Part 1:
Why does depth of response matter in NDMM?

Maria-Victoria Mateos, MD, PhD
University Hospital of Salamanca, Spain

TRANSCRIPT
I will address the relevance of depth of response in newly diagnosed myeloma patients. And here you can see my disclosures and while the first question that we can address is, why does depth of response matter in multiple myeloma? If we go how the myeloma treatment evolved over the last year, especially during the recent century, we had the opportunity to see how many new drugs emerged and were introduced in the treatment of our patients with multiple myeloma. With all the many new drugs, we moved immediately to three- and maybe we are moving to four-based combinations. When we focus on newly-diagnosed myeloma patients, we realize that almost all of our patients respond to the first line of therapy, because the overall response rate is over 90% for almost all combinations.

When we evaluate in-depth the quality of the response and we evaluated the complete response rate, we can say that maybe around 50% of our newly diagnosed myeloma patients can achieve complete response with these new combinations. And we know that CR is an important surrogate marker, predicting PFS and even OS and this is a classical study coming from the Spanish Myeloma Group, showing how the complete response rate translated into a significant benefit in overall survival. This study was done in the conventional [inaudible]. But we also realized that when we consider just the complete response, while it is an important surrogate marker, but the patients achieving CR did not result in a plateau-phase and neither in terms of time to progression and overall survival.

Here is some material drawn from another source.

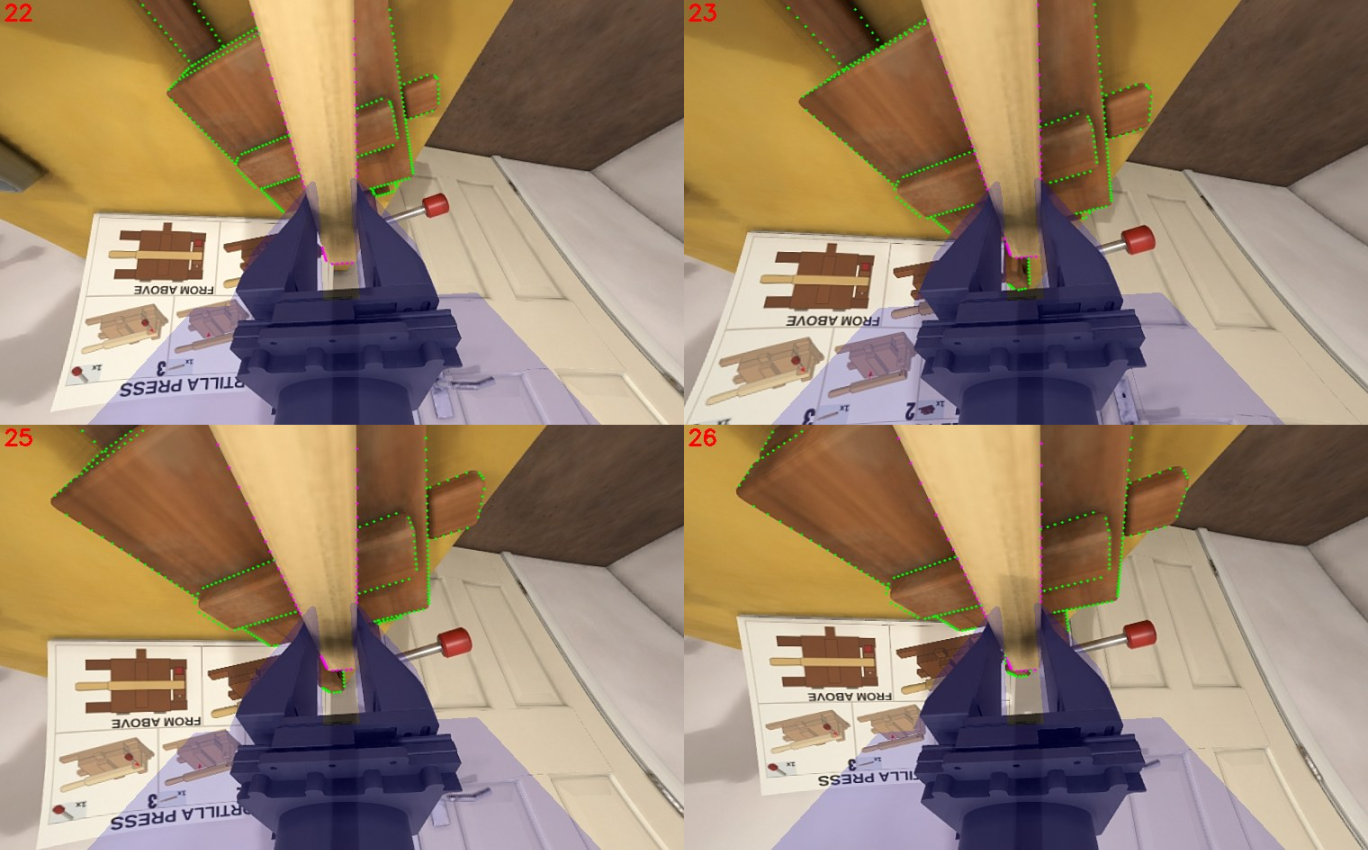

And although our patients achieve the complete response, most of them finally relapsed. And this is one of the main reasons why we needed to improve in the quality of the response and we needed to redefine the complete response definition because according to the IMWG uniform response criteria, we had a complete response, a stringent complete response but both complete response categories include assessment at low sensitivity level and in fact, the stringent complete response category included normal free light chain ratio and absence of clonal plasma cells by immunohistochemistry, so this technique has a very low sensitivity level.

And this is the main reason why we needed to redefine the complete response definition.